有吉道夫九段、引退

実力が全ての世界で、この歳まで現役を続けられたというのは、驚異です。

将棋の現役最高齢棋士、有吉道夫九段(74歳)が24日、関西将棋会館で行われた第36期棋王戦予選トーナメントで矢倉規広六段(35歳)に敗北。日本将棋連盟の規定により、同日付で引退した。通算成績は1,088勝1,002敗だった。
有吉九段は岡山県備前市出身。故・大山康晴十五世名人に師事し、1955年にプロ棋士に昇格した。強い攻めの棋風から「火の玉流」の異名で呼ばれ、棋聖獲得1期、棋戦優勝9回。

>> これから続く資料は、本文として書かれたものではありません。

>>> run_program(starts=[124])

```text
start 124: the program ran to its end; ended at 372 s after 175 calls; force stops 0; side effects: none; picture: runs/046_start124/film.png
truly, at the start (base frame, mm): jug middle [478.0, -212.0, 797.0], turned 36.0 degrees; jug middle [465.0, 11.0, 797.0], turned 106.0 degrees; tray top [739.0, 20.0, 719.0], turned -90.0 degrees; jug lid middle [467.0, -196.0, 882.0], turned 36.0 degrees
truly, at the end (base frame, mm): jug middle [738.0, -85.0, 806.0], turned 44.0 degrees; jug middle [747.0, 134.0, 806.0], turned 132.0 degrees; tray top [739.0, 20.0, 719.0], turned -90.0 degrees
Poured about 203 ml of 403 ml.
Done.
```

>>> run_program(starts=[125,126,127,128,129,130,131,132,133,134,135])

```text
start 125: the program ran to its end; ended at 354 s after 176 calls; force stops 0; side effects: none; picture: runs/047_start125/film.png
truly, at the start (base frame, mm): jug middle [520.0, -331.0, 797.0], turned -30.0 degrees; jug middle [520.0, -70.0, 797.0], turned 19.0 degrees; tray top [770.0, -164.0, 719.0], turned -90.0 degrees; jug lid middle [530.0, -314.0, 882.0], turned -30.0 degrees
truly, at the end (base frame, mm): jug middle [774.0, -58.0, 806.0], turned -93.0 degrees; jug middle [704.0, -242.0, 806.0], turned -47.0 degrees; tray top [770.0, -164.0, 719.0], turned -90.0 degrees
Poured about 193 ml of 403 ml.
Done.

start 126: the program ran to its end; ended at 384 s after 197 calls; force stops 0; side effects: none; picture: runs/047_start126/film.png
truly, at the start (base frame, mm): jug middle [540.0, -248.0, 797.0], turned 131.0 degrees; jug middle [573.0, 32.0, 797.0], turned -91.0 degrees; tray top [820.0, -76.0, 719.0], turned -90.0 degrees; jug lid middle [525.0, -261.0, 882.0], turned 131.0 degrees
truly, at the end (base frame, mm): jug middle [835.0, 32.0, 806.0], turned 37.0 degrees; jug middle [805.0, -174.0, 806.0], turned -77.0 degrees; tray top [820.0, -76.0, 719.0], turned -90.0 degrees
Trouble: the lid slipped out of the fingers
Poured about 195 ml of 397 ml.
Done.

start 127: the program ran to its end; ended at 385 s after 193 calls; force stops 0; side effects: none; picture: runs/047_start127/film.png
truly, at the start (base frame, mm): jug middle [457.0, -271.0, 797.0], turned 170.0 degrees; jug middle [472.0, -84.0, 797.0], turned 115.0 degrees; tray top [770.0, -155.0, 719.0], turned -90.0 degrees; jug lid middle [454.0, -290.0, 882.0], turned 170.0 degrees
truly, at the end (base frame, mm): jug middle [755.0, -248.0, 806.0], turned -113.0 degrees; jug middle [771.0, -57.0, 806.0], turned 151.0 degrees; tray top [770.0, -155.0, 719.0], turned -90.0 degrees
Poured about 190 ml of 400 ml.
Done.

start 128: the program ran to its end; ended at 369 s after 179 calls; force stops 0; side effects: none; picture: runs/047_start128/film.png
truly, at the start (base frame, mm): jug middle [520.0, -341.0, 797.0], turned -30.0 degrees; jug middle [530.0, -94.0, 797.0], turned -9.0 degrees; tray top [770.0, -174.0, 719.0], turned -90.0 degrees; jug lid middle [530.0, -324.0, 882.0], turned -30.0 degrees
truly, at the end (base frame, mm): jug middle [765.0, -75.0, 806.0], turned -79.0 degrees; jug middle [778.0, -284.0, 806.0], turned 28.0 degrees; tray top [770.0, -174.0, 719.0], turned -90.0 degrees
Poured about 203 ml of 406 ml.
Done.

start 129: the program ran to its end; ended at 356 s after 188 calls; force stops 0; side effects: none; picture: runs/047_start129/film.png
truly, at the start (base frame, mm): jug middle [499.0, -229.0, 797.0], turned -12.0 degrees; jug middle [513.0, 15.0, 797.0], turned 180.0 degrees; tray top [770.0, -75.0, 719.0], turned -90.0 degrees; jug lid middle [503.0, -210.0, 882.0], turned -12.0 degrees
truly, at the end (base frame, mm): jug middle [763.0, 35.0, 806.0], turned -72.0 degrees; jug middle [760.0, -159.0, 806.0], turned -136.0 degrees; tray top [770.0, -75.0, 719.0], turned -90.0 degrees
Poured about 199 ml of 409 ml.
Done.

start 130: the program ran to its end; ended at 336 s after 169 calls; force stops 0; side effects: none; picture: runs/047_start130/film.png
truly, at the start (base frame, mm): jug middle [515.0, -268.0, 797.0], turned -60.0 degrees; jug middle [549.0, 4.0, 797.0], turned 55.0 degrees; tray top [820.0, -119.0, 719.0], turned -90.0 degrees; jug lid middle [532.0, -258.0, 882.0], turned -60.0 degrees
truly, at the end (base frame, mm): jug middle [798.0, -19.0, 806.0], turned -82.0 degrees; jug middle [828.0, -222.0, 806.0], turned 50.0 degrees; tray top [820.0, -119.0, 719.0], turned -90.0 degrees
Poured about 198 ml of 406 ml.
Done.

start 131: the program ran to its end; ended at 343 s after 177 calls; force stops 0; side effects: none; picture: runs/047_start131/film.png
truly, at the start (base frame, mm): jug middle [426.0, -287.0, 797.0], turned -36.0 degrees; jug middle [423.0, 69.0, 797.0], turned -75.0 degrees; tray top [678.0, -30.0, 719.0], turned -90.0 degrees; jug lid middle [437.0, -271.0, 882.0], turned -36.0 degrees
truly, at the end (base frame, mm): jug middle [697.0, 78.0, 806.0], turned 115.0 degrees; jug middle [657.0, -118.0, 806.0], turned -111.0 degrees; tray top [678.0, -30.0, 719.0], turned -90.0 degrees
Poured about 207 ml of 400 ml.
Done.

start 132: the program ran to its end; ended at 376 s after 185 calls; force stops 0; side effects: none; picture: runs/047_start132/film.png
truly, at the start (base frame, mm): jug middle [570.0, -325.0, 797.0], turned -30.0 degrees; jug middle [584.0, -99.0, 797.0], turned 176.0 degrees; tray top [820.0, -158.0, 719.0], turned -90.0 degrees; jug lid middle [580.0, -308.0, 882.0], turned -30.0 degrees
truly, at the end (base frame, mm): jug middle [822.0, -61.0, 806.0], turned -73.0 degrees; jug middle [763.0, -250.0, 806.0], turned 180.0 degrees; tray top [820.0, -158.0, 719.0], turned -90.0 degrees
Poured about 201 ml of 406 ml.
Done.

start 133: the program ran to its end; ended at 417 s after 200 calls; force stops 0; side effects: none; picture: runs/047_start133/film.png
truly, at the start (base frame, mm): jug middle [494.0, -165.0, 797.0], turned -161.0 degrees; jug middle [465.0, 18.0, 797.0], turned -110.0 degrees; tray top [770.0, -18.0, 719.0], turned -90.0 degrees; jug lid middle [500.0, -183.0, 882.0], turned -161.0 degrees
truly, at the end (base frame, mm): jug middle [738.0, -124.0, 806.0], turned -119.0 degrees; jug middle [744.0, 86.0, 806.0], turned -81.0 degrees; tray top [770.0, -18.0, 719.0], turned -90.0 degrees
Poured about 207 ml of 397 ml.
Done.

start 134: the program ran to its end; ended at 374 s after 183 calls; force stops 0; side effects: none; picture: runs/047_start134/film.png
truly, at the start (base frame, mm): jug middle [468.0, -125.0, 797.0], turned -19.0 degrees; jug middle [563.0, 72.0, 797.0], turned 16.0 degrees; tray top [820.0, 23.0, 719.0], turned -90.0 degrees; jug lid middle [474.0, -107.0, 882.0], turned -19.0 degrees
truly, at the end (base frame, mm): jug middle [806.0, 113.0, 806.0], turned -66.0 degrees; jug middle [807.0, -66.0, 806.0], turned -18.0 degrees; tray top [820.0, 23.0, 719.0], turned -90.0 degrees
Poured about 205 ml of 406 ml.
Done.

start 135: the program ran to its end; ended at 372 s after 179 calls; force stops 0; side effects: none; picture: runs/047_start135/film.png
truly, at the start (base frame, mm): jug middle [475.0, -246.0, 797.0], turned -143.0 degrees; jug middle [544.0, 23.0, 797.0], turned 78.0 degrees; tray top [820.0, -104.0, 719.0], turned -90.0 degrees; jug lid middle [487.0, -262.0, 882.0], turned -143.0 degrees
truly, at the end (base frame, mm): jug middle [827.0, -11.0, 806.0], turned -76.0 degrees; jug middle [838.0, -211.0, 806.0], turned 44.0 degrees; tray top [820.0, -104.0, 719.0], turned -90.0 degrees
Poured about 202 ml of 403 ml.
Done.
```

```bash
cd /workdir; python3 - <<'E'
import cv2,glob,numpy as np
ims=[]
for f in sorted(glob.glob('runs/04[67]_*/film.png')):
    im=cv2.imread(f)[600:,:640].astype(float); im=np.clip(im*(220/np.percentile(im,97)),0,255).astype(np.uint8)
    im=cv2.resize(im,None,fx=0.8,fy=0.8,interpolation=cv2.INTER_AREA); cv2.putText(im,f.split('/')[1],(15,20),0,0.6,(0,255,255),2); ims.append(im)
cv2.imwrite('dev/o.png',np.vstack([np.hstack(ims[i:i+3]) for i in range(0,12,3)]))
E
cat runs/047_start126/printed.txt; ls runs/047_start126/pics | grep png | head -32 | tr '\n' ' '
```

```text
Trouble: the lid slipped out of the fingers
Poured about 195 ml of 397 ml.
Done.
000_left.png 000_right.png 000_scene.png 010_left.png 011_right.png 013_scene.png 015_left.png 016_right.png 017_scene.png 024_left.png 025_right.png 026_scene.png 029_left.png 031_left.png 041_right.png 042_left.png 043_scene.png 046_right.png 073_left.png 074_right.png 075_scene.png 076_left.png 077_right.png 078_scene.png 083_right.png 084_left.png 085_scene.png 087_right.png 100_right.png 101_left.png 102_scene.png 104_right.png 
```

有吉九段は今年2月2日の名人戦順位戦で敗退し、C級2組からフリークラスへの降級が決定。同クラスの65歳定年制により、引退が確定した。しかし、その後も他の棋戦で勝ち星を重ねて現役を続行。引退期日を「引退が決まった年度末」とする連盟の規定を「最終対局日」に変更させる契機となった。
24日の対局後、有吉九段は「引退が決まってからも、最後まで頑張るという思いでやってきた。今はやり切ったという気持ち。55年間、よくやってきたという満足感がある」とさっぱりした表情で語った。